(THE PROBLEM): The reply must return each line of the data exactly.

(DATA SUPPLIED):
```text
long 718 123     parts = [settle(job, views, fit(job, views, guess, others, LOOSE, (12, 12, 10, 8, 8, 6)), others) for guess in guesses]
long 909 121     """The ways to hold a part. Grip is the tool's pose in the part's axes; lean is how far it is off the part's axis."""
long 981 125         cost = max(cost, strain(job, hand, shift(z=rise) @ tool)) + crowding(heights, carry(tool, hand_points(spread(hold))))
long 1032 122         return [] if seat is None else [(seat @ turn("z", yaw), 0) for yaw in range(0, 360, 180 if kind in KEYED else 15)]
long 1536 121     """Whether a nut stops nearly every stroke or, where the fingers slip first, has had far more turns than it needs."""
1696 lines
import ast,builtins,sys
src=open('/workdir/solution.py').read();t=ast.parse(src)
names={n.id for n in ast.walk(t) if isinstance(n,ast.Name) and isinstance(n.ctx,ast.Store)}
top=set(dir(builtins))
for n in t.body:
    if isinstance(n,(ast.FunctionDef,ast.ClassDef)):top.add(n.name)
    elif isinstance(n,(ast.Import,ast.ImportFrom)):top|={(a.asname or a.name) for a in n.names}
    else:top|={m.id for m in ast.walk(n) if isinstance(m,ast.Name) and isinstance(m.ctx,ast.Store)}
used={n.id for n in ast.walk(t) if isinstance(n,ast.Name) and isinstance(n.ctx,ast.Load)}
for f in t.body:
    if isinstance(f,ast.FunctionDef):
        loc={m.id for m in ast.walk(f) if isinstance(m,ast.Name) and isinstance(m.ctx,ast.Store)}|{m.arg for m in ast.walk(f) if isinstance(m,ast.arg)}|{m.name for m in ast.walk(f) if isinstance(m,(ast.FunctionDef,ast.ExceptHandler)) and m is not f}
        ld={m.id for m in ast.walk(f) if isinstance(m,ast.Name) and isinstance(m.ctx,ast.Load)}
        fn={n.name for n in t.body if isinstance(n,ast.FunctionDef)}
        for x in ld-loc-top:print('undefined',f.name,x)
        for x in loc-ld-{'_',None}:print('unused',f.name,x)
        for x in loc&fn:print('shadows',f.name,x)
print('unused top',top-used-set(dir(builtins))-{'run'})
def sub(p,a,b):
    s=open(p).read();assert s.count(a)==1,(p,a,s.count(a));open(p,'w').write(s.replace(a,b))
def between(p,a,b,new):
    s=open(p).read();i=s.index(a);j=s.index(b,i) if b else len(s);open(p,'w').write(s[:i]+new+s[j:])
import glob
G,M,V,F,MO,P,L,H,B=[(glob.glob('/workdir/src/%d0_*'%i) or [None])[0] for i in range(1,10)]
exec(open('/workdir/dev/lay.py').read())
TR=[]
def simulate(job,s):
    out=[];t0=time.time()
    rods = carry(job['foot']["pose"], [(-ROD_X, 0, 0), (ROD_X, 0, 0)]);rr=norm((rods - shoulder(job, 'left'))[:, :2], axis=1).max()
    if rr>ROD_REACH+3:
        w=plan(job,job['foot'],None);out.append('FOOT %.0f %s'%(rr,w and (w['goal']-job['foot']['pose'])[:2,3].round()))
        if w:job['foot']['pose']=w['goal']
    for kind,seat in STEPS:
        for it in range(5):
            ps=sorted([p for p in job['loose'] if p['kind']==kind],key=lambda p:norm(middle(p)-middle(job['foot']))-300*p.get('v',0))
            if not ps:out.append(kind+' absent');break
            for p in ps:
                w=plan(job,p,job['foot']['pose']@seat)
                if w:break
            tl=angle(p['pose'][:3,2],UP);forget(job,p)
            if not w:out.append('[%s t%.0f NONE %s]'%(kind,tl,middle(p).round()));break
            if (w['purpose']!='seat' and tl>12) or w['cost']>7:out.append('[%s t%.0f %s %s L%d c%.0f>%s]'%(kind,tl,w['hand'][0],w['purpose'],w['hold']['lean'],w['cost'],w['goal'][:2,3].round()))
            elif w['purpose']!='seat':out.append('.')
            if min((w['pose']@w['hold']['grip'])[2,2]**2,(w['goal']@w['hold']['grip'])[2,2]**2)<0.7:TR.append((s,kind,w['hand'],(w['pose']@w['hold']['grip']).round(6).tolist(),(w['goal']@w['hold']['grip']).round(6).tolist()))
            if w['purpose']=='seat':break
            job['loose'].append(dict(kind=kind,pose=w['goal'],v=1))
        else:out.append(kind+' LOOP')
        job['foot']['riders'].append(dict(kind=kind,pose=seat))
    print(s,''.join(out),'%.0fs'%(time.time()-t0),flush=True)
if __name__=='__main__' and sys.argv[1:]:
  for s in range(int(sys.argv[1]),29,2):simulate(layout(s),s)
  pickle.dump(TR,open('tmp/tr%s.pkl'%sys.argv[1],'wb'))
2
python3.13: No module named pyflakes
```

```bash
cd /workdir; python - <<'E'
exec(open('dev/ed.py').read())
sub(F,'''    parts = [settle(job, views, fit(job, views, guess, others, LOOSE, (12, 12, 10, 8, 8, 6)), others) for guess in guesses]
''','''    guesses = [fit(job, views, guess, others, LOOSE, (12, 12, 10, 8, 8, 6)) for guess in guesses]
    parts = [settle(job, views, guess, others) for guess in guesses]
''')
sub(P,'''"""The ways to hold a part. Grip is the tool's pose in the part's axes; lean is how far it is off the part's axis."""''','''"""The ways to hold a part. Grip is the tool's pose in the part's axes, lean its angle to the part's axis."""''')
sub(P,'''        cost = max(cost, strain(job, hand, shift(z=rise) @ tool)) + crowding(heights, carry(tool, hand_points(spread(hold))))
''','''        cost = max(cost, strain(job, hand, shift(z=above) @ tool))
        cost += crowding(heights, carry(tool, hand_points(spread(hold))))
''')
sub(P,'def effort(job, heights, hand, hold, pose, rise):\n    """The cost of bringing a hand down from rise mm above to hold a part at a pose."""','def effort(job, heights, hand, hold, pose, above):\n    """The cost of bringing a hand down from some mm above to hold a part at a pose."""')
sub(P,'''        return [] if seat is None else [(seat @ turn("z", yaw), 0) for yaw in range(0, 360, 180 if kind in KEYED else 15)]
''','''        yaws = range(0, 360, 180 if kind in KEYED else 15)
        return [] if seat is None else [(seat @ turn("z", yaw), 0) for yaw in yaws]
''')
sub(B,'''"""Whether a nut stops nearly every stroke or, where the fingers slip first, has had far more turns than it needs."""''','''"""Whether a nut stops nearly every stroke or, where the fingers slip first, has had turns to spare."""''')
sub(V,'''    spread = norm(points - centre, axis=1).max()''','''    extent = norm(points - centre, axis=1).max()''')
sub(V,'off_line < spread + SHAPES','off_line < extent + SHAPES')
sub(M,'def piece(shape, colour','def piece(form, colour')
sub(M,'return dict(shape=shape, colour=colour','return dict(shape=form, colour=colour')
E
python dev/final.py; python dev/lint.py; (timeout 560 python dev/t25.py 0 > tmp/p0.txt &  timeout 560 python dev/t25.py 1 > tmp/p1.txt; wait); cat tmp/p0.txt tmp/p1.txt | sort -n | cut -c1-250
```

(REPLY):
```text
long 718 123     parts = [settle(job, views, fit(job, views, guess, others, LOOSE, (12, 12, 10, 8, 8, 6)), others) for guess in guesses]
long 909 121     """The ways to hold a part. Grip is the tool's pose in the part's axes; lean is how far it is off the part's axis."""
long 981 125         cost = max(cost, strain(job, hand, shift(z=rise) @ tool)) + crowding(heights, carry(tool, hand_points(spread(hold))))
long 1032 122         return [] if seat is None else [(seat @ turn("z", yaw), 0) for yaw in range(0, 360, 180 if kind in KEYED else 15)]
long 1536 121     """Whether a nut stops nearly every stroke or, where the fingers slip first, has had far more turns than it needs."""
1696 lines
import ast,builtins,sys
src=open('/workdir/solution.py').read();t=ast.parse(src)
names={n.id for n in ast.walk(t) if isinstance(n,ast.Name) and isinstance(n.ctx,ast.Store)}
top=set(dir(builtins))
for n in t.body:
    if isinstance(n,(ast.FunctionDef,ast.ClassDef)):top.add(n.name)
    elif isinstance(n,(ast.Import,ast.ImportFrom)):top|={(a.asname or a.name) for a in n.names}
    else:top|={m.id for m in ast.walk(n) if isinstance(m,ast.Name) and isinstance(m.ctx,ast.Store)}
used={n.id for n in ast.walk(t) if isinstance(n,ast.Name) and isinstance(n.ctx,ast.Load)}
for f in t.body:
    if isinstance(f,ast.FunctionDef):
        loc={m.id for m in ast.walk(f) if isinstance(m,ast.Name) and isinstance(m.ctx,ast.Store)}|{m.arg for m in ast.walk(f) if isinstance(m,ast.arg)}|{m.name for m in ast.walk(f) if isinstance(m,(ast.FunctionDef,ast.ExceptHandler)) and m is not f}
        ld={m.id for m in ast.walk(f) if isinstance(m,ast.Name) and isinstance(m.ctx,ast.Load)}
        fn={n.name for n in t.body if isinstance(n,ast.FunctionDef)}
        for x in ld-loc-top:print('undefined',f.name,x)
        for x in loc-ld-{'_',None}:print('unused',f.name,x)
        for x in loc&fn:print('shadows',f.name,x)
print('unused top',top-used-set(dir(builtins))-{'run'})
def sub(p,a,b):
    s=open(p).read();assert s.count(a)==1,(p,a,s.count(a));open(p,'w').write(s.replace(a,b))
def between(p,a,b,new):
    s=open(p).read();i=s.index(a);j=s.index(b,i) if b else len(s);open(p,'w').write(s[:i]+new+s[j:])
import glob
G,M,V,F,MO,P,L,H,B=[(glob.glob('/workdir/src/%d0_*'%i) or [None])[0] for i in range(1,10)]
exec(open('/workdir/dev/lay.py').read())
TR=[]
def simulate(job,s):
    out=[];t0=time.time()
    rods = carry(job['foot']["pose"], [(-ROD_X, 0, 0), (ROD_X, 0, 0)]);rr=norm((rods - shoulder(job, 'left'))[:, :2], axis=1).max()
    if rr>ROD_REACH+3:
        w=plan(job,job['foot'],None);out.append('FOOT %.0f %s'%(rr,w and (w['goal']-job['foot']['pose'])[:2,3].round()))
        if w:job['foot']['pose']=w['goal']
    for kind,seat in STEPS:
        for it in range(5):
            ps=sorted([p for p in job['loose'] if p['kind']==kind],key=lambda p:norm(middle(p)-middle(job['foot']))-300*p.get('v',0))
            if not ps:out.append(kind+' absent');break
            for p in ps:
                w=plan(job,p,job['foot']['pose']@seat)
                if w:break
            tl=angle(p['pose'][:3,2],UP);forget(job,p)
            if not w:out.append('[%s t%.0f NONE %s]'%(kind,tl,middle(p).round()));break
            if (w['purpose']!='seat' and tl>12) or w['cost']>7:out.append('[%s t%.0f %s %s L%d c%.0f>%s]'%(kind,tl,w['hand'][0],w['purpose'],w['hold']['lean'],w['cost'],w['goal'][:2,3].round()))
            elif w['purpose']!='seat':out.append('.')
            if min((w['pose']@w['hold']['grip'])[2,2]**2,(w['goal']@w['hold']['grip'])[2,2]**2)<0.7:TR.append((s,kind,w['hand'],(w['pose']@w['hold']['grip']).round(6).tolist(),(w['goal']@w['hold']['grip']).round(6).tolist()))
            if w['purpose']=='seat':break
            job['loose'].append(dict(kind=kind,pose=w['goal'],v=1))
        else:out.append(kind+' LOOP')
        job['foot']['riders'].append(dict(kind=kind,pose=seat))
    print(s,''.join(out),'%.0fs'%(time.time()-t0),flush=True)
if __name__=='__main__' and sys.argv[1:]:
  for s in range(int(sys.argv[1]),29,2):simulate(layout(s),s)
  pickle.dump(TR,open('tmp/tr%s.pkl'%sys.argv[1],'wb'))
2
python3.13: No module named pyflakes
```

```bash
cd /workdir; python - <<'E'
exec(open('dev/ed.py').read())
sub(F,'''    parts = [settle(job, views, fit(job, views, guess, others, LOOSE, (12, 12, 10, 8, 8, 6)), others) for guess in guesses]
''','''    guesses = [fit(job, views, guess, others, LOOSE, (12, 12, 10, 8, 8, 6)) for guess in guesses]
    parts = [settle(job, views, guess, others) for guess in guesses]
''')
sub(P,'''"""The ways to hold a part. Grip is the tool's pose in the part's axes; lean is how far it is off the part's axis."""''','''"""The ways to hold a part. Grip is the tool's pose in the part's axes, lean its angle to the part's axis."""''')
sub(P,'''        cost = max(cost, strain(job, hand, shift(z=rise) @ tool)) + crowding(heights, carry(tool, hand_points(spread(hold))))
''','''        cost = max(cost, strain(job, hand, shift(z=above) @ tool))
        cost += crowding(heights, carry(tool, hand_points(spread(hold))))
''')
sub(P,'def effort(job, heights, hand, hold, pose, rise):\n    """The cost of bringing a hand down from rise mm above to hold a part at a pose."""','def effort(job, heights, hand, hold, pose, above):\n    """The cost of bringing a hand down from some mm above to hold a part at a pose."""')
sub(P,'''        return [] if seat is None else [(seat @ turn("z", yaw), 0) for yaw in range(0, 360, 180 if kind in KEYED else 15)]
''','''        yaws = range(0, 360, 180 if kind in KEYED else 15)
        return [] if seat is None else [(seat @ turn("z", yaw), 0) for yaw in yaws]
''')
sub(B,'''"""Whether a nut stops nearly every stroke or, where the fingers slip first, has had far more turns than it needs."""''','''"""Whether a nut stops nearly every stroke or, where the fingers slip first, has had turns to spare."""''')
sub(V,'''    spread = norm(points - centre, axis=1).max()''','''    extent = norm(points - centre, axis=1).max()''')
sub(V,'off_line < spread + SHAPES','off_line < extent + SHAPES')
sub(M,'def piece(shape, colour','def piece(form, colour')
sub(M,'return dict(shape=shape, colour=colour','return dict(shape=form, colour=colour')
E
python dev/final.py; python dev/lint.py; (timeout 560 python dev/t25.py 0 > tmp/p0.txt &  timeout 560 python dev/t25.py 1 > tmp/p1.txt; wait); cat tmp/p0.txt tmp/p1.txt | sort -n | cut -c1-250
```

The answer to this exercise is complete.